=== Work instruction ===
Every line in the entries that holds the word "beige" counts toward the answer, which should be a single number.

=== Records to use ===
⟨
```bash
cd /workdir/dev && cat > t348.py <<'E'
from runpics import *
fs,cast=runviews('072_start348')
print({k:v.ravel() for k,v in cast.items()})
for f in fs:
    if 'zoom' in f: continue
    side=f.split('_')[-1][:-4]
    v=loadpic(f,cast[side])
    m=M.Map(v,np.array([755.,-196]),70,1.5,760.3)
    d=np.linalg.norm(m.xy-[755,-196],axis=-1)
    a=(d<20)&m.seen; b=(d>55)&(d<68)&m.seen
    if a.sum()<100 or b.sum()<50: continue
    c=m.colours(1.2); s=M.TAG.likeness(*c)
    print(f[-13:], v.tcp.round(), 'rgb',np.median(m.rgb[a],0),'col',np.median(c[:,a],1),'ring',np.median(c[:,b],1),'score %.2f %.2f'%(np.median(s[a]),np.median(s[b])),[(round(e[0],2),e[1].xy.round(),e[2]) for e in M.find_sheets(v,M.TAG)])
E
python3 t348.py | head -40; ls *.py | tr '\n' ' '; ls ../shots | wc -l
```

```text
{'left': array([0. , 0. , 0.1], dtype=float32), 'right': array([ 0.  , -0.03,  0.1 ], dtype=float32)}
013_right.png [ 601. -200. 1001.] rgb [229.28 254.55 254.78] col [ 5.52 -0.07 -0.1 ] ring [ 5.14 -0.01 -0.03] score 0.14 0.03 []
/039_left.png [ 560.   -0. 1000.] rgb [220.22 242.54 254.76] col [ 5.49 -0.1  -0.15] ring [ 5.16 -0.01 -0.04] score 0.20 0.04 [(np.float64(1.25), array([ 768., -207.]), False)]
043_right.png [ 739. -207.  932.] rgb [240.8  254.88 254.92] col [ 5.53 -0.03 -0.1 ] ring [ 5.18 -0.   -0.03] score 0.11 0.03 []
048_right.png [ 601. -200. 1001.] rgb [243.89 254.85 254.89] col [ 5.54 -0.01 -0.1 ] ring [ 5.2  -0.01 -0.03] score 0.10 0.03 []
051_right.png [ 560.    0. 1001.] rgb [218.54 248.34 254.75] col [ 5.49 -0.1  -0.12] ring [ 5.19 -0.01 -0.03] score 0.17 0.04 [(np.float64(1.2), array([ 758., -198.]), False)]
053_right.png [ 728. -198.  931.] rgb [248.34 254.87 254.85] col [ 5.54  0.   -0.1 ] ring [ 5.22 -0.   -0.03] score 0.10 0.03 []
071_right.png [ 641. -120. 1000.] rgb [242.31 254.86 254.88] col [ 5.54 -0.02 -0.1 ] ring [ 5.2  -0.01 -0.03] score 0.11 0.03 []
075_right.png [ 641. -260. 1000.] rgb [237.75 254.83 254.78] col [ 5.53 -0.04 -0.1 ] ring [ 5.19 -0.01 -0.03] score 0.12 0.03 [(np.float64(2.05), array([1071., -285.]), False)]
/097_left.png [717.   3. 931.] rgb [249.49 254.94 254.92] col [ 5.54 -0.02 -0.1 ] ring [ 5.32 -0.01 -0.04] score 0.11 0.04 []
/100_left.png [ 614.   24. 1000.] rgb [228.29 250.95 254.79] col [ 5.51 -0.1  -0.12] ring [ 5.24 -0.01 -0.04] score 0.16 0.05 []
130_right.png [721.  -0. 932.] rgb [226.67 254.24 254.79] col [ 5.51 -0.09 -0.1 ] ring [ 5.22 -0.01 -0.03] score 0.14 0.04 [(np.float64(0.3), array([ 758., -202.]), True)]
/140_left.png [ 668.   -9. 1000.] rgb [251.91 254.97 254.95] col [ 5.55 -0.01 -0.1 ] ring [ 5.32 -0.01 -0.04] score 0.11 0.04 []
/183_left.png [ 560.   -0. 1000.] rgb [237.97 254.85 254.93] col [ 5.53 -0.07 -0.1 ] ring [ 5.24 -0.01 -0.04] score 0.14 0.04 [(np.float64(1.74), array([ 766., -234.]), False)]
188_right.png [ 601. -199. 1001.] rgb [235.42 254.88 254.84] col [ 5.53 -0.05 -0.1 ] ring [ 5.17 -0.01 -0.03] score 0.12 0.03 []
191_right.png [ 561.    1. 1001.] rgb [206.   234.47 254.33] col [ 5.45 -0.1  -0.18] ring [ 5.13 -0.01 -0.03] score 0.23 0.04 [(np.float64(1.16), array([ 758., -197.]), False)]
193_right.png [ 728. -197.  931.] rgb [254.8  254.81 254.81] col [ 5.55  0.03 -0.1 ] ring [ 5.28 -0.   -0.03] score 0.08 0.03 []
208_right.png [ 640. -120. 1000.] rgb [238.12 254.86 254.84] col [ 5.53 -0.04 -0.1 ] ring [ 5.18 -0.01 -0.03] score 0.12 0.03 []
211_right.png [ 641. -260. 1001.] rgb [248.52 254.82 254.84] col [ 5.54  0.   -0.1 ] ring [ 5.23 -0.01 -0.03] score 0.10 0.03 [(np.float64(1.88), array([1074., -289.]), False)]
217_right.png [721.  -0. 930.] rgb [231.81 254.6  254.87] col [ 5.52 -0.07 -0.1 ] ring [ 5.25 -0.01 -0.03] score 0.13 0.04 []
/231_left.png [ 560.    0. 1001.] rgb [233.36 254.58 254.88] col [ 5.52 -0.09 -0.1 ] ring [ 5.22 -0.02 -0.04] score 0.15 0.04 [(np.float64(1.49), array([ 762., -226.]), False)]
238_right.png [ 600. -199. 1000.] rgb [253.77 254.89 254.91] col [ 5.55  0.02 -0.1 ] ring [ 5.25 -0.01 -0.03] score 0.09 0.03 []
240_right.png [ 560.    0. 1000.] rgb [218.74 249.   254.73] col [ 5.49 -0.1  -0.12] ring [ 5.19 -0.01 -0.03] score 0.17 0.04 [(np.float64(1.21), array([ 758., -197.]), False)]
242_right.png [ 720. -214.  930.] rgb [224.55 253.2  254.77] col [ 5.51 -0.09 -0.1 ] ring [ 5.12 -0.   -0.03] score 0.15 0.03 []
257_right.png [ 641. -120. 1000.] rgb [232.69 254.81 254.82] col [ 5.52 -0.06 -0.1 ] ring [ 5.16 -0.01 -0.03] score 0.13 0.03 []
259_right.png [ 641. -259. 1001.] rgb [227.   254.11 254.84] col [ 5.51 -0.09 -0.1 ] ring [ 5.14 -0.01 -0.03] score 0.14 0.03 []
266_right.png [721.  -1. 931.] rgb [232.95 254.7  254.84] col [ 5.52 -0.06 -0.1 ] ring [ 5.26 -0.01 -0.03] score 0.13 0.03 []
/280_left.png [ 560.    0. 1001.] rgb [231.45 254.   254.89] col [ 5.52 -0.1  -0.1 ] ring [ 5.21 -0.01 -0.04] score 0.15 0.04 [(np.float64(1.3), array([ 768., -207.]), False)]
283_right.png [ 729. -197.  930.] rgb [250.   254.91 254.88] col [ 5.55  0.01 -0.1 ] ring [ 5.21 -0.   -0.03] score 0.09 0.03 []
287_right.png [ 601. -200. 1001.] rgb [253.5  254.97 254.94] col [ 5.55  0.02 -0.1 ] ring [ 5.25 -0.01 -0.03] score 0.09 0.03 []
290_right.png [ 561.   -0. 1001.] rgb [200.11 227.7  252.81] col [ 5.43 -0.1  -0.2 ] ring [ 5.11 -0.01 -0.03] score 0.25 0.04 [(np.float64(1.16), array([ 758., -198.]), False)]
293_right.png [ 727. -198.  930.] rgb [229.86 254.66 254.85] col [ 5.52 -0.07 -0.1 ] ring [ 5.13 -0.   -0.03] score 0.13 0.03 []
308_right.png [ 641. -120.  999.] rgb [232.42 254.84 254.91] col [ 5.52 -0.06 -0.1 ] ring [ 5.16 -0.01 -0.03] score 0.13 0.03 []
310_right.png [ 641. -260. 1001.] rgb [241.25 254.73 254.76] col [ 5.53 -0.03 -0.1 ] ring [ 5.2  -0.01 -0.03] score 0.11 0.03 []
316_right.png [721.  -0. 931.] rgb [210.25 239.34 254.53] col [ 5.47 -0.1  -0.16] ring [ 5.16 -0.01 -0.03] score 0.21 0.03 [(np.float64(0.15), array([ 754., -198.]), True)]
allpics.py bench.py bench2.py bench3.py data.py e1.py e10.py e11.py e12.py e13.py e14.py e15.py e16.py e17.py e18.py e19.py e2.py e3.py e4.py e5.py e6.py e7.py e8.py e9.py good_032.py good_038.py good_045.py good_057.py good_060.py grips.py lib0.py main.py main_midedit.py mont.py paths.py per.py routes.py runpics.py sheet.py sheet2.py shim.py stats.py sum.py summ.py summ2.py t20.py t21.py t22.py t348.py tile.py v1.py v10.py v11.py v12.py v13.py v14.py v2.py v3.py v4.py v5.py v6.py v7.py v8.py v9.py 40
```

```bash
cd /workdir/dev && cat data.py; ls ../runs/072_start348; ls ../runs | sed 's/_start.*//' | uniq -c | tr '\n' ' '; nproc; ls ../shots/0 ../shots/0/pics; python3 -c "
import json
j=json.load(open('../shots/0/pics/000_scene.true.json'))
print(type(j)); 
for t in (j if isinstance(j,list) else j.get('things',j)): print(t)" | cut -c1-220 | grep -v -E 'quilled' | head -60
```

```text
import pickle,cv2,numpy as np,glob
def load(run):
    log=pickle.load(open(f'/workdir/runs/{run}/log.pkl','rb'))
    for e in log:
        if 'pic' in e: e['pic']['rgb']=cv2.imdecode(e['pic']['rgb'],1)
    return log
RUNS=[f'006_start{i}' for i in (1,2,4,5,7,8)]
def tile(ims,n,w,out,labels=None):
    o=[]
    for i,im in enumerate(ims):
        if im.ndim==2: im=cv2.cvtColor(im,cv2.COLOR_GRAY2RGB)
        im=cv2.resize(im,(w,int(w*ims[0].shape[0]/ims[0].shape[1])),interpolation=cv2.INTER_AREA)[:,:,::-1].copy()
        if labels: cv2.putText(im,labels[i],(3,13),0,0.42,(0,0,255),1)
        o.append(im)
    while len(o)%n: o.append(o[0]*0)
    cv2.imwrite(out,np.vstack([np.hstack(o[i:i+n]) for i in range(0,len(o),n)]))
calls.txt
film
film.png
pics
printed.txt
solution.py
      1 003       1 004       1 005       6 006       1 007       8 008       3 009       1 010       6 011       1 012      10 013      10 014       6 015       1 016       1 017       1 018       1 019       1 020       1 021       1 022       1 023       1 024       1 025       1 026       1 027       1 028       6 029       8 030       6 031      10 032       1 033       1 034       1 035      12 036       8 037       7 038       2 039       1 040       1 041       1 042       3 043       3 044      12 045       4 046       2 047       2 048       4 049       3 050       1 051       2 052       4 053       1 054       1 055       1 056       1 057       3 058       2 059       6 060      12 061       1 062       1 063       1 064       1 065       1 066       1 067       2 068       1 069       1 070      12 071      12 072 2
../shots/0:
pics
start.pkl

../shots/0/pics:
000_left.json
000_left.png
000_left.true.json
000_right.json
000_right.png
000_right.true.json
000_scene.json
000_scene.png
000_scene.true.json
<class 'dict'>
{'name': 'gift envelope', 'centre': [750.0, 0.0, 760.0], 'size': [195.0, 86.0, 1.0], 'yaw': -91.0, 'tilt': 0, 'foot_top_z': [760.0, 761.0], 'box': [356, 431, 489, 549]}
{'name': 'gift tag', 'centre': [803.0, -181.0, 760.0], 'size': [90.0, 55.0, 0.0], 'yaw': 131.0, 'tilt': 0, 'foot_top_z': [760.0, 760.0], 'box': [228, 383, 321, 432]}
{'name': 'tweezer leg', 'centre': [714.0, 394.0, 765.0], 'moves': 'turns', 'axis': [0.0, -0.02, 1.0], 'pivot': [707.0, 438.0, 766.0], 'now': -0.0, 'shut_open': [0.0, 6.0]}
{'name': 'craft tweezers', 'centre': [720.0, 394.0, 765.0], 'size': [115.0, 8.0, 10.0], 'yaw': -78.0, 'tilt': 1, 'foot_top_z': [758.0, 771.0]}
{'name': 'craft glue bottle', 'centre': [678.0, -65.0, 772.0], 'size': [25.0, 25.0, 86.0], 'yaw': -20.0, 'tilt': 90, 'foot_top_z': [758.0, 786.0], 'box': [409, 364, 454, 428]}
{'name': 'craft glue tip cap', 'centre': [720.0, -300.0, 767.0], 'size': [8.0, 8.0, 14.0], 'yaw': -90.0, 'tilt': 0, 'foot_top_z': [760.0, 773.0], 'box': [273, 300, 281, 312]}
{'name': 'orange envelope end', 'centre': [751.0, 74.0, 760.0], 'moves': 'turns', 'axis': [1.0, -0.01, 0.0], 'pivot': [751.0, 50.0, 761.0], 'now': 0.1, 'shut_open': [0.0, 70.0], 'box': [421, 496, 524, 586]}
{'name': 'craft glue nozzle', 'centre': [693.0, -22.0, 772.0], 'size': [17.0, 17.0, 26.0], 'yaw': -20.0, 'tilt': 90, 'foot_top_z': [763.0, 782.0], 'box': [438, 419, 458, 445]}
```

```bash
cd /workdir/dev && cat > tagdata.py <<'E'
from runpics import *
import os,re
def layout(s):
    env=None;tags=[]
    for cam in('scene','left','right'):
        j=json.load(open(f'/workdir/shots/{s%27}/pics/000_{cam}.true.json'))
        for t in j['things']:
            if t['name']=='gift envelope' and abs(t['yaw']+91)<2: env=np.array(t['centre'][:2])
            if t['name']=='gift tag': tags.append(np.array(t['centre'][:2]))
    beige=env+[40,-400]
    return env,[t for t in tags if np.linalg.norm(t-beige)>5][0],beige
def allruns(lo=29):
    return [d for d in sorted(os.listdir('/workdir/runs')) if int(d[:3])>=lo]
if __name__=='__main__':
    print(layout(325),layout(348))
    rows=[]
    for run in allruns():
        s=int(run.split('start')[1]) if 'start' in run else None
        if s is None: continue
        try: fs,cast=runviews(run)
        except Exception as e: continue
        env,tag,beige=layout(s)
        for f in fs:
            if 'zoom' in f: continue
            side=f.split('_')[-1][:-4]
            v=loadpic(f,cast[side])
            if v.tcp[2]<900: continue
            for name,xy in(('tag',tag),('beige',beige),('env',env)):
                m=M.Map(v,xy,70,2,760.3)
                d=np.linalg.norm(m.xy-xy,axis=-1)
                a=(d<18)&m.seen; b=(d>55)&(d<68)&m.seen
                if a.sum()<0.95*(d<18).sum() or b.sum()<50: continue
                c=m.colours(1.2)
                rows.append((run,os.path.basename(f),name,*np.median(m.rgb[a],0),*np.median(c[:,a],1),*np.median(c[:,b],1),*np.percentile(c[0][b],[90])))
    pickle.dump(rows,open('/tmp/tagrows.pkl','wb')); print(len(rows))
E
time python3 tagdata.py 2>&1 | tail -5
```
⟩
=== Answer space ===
4